I splashed about until I was on the far side of the canal and within reach of the pilings on the bank. My wet clothes were weighing me down, and I was conscious of the bulk of the package slipping down inside my coat. With one hand, I reached in and pulled out the sodden envelope and tossed it onto the bankside.

Even then, I found that I lacked the strength to pull myself up. All I could do was cling to the pilings and watch Kestrel burn.

39

Detective Sergeant Graham and I were both wrapped up in coats and scarves as we stood on the towpath next day and watched scenes of crime officers in paper suits go over the blackened wreck of the boat. Our breath steamed the frosty air as I waited for Graham to speak. But for a while he seemed content to let me stew. His expression was more worried than ever, and his face was pale with cold under his stubble.

‘Did nobody see anything?’ I asked at last.

He gave me an impatient glower. ‘The couple who pulled you out of the water saw nobody. And the lady in the next house over there only remembers you, Mr Buckley. The same neighbour who told us you’d visited Ash Lodge previously.’

‘Mrs Wentworth.’

‘That’s the lady’s name.’

‘Yes, you know perfectly well I visited Ash Lodge. I didn’t deny it. I came to see Samuel Longden, but he wasn’t here.’

‘Remind me, was that before or after the time you were supposed to meet him in Lichfield market square?’

‘Before, obviously. Afterwards—’

‘Afterwards, he was dead. Of course. You seem to have had bad luck trying to meet up together. But looking for him on his boat nearly three weeks after his death seems a bit desperate, sir.’

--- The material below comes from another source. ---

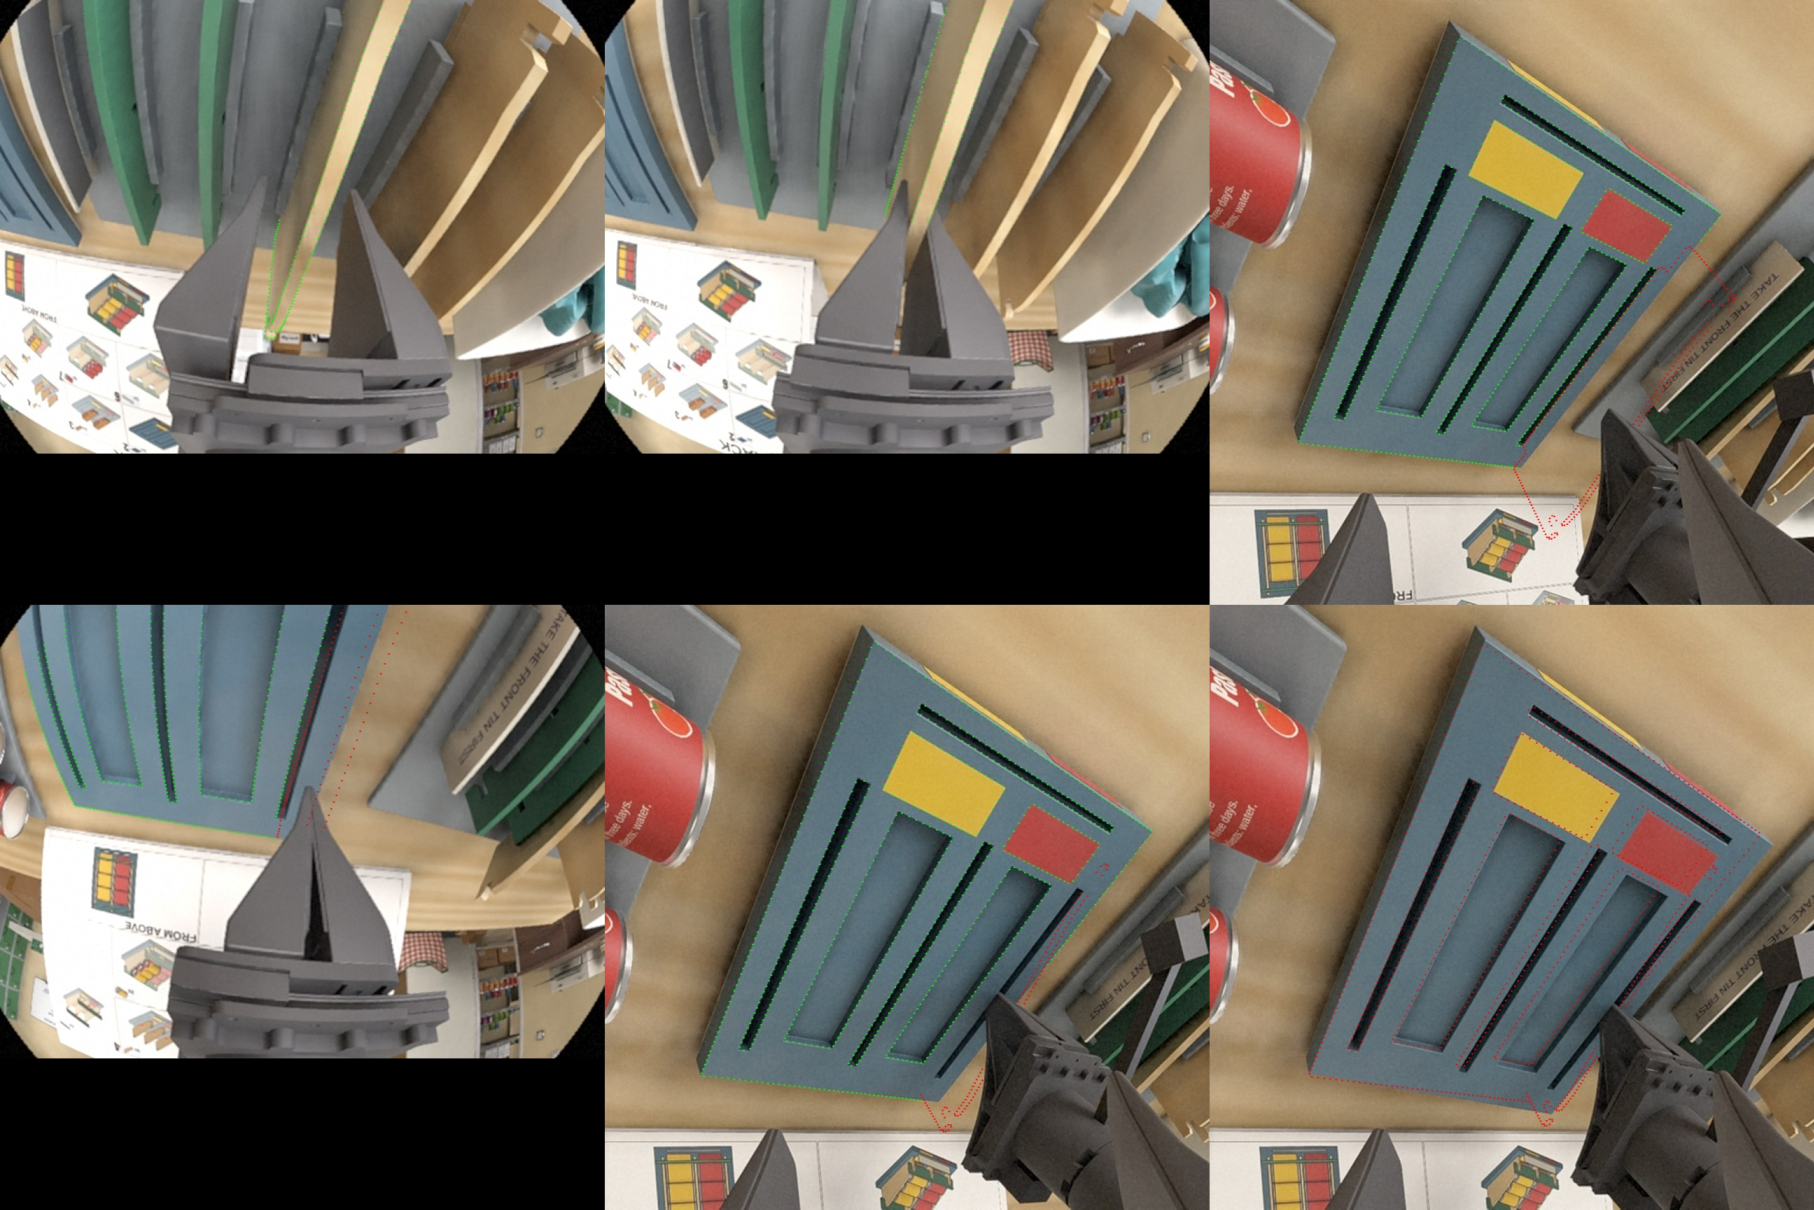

I gritted my teeth to prevent myself from getting angry at the insinuations. I wasn’t in the best of moods. As far as I was concerned, I’d been brained with a windlass and then almost burned to death before nearly drowning in the canal. Was it too much to expect a bit of sympathy?

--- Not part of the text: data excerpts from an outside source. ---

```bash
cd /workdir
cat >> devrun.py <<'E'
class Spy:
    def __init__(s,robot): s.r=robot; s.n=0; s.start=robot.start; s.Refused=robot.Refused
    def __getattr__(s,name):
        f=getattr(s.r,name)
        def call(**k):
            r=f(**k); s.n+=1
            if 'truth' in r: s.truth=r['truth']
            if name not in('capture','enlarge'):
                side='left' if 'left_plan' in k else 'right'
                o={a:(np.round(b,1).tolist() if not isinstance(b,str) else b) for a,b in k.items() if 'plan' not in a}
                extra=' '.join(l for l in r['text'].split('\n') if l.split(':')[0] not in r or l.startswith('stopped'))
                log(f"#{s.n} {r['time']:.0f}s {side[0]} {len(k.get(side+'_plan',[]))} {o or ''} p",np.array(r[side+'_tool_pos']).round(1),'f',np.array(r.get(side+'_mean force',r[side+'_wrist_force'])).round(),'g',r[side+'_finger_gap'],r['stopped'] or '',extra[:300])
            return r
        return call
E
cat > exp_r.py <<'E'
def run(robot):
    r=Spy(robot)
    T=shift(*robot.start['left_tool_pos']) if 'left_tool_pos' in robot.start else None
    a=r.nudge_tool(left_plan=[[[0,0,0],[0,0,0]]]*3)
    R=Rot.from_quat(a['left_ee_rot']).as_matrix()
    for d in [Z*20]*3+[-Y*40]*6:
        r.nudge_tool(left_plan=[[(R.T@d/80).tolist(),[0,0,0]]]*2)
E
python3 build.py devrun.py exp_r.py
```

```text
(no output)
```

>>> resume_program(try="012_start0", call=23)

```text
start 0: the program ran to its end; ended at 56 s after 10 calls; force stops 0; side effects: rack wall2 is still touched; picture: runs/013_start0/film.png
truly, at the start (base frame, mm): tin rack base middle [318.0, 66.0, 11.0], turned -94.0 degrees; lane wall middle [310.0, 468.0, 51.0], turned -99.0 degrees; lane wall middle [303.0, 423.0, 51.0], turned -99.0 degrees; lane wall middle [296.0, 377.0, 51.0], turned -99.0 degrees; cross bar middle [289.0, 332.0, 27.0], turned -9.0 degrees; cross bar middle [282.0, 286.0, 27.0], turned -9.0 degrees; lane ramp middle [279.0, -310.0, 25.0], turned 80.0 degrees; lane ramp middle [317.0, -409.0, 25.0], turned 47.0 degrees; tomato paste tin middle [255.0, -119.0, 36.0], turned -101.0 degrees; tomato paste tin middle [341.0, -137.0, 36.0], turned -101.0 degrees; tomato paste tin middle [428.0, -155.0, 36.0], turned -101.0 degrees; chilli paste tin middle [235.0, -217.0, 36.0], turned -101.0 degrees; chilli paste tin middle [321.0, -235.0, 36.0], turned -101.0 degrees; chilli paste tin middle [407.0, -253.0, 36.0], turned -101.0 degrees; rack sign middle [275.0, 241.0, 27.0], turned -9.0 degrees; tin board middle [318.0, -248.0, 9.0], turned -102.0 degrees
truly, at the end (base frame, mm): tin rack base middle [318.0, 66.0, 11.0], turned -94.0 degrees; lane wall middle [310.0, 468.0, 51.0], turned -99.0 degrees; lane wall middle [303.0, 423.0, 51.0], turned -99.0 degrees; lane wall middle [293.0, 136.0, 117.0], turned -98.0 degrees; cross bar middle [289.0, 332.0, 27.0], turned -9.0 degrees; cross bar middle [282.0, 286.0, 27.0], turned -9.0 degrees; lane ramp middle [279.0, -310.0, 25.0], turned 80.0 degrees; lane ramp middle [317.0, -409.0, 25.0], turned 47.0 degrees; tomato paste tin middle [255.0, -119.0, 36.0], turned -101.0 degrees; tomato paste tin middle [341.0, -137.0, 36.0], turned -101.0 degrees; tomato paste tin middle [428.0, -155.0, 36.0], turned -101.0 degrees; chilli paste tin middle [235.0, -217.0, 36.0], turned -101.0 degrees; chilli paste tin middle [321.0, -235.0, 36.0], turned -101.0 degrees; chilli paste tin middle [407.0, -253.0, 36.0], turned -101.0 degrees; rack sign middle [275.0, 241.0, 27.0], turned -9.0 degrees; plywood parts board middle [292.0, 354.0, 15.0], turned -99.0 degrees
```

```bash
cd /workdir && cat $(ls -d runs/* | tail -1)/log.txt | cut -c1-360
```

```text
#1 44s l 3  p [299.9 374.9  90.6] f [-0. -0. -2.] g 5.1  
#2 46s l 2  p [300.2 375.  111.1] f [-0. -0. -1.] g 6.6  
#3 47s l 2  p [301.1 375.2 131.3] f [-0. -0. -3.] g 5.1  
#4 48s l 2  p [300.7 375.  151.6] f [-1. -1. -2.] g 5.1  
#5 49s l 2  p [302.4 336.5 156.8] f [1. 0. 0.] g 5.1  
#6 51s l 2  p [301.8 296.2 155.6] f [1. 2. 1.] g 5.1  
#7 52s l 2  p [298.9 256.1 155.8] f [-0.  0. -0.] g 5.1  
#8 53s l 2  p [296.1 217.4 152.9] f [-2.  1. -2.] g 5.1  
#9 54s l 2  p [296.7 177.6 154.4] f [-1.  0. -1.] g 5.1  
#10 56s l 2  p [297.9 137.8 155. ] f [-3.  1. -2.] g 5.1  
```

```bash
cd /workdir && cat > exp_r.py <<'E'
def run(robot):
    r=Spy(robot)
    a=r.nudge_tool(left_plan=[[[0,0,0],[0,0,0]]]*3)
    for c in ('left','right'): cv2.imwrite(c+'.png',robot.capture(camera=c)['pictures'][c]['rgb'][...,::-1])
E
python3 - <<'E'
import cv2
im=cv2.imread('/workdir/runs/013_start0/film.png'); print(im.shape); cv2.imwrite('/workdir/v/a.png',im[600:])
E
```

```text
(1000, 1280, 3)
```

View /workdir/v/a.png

It was the owners of Rose Marie, moored further along the bank, who’d come to my rescue with a life belt and a boat hook. Having dragged me to the towpath side and onto solid ground, they’d tried to persuade me to go to hospital for treatment. But apart from a few minor burns and scratches, the worst injury was the gash in my scalp where the windlass had hit me, and the raging headache it had left me with.

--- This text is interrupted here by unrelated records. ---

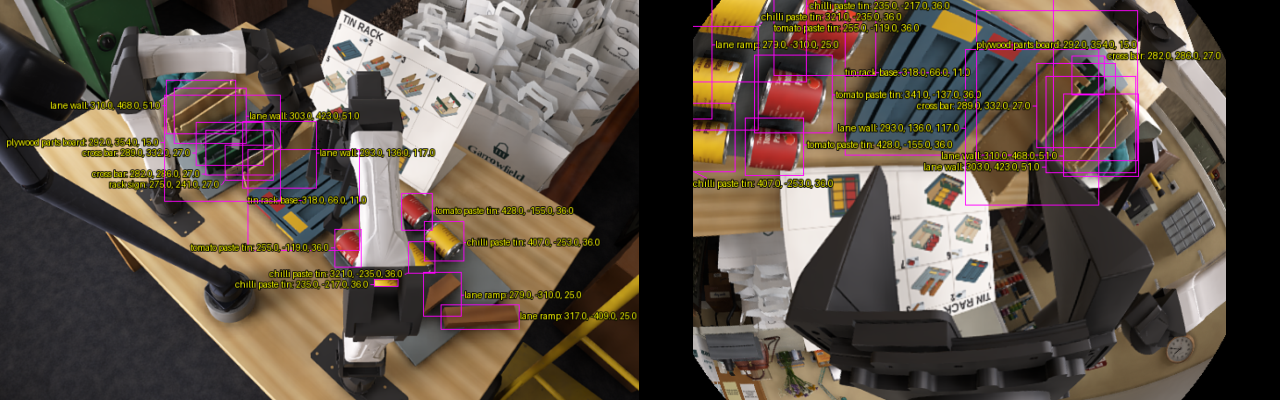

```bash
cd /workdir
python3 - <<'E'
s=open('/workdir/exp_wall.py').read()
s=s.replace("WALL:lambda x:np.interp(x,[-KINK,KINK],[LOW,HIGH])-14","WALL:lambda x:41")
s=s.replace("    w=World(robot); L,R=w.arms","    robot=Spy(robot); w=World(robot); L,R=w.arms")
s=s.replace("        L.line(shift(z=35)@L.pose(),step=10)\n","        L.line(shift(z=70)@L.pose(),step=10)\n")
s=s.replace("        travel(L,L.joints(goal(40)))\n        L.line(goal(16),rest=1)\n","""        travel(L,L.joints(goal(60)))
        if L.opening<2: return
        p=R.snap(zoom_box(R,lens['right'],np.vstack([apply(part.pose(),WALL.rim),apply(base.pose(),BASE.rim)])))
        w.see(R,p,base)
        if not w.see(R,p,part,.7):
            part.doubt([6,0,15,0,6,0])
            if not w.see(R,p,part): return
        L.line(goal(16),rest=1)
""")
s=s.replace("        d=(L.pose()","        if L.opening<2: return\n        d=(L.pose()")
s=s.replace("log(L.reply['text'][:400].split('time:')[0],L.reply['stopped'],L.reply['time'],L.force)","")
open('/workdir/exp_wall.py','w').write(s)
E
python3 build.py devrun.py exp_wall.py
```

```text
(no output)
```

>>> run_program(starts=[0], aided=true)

In another few minutes, I might have yielded to common sense and gone for a check-up. But the policeman who’d turned up with the fire brigade had been interested only in getting my name and address and my garbled version of events. He’d questioned me suspiciously as I sat and shivered in front of the stove on Rose Marie, wrapped in a blanket.

In the end, the policeman’s attitude had made me feel so angry that I could think of nothing else except sneaking off to collect the package which I’d dropped in the long grass on the far bank, and which I desperately hoped might contain something that would give me a clue why all this was happening. Only when I’d done that, I thought, would I feel able to get off home to a couple of paracetamols and a warm bed.

But it had been hours before I was able to get away. I’d been forced to stay and watch while the firemen performed the futile and ironic task of pouring water into a boat, a paramedic patched up my wounds, and my new boater friends had hunted round to find me some dry clothes. Even after the firefighters and the police had left, I’d waited in my car until I was sure that the Rose Marie people were settled down for the night. Then I’d walked along the towpath to the nearest footbridge, a quarter of a mile along the canal, before I could work my way along the edge of the fields and locate my package — a soaking mess in the grass.

By then, I’d been nearly blind with weariness and pain. I’d driven back to Lichfield in a stupor, like someone drugged. A few hours later, I’d woken up lying on my bed in my clothes, soaked in sweat and stiff with bruising, whimpering with terror — only to be called back to the scene and forced to explain myself all over again to DS Graham on a freezing canal bank.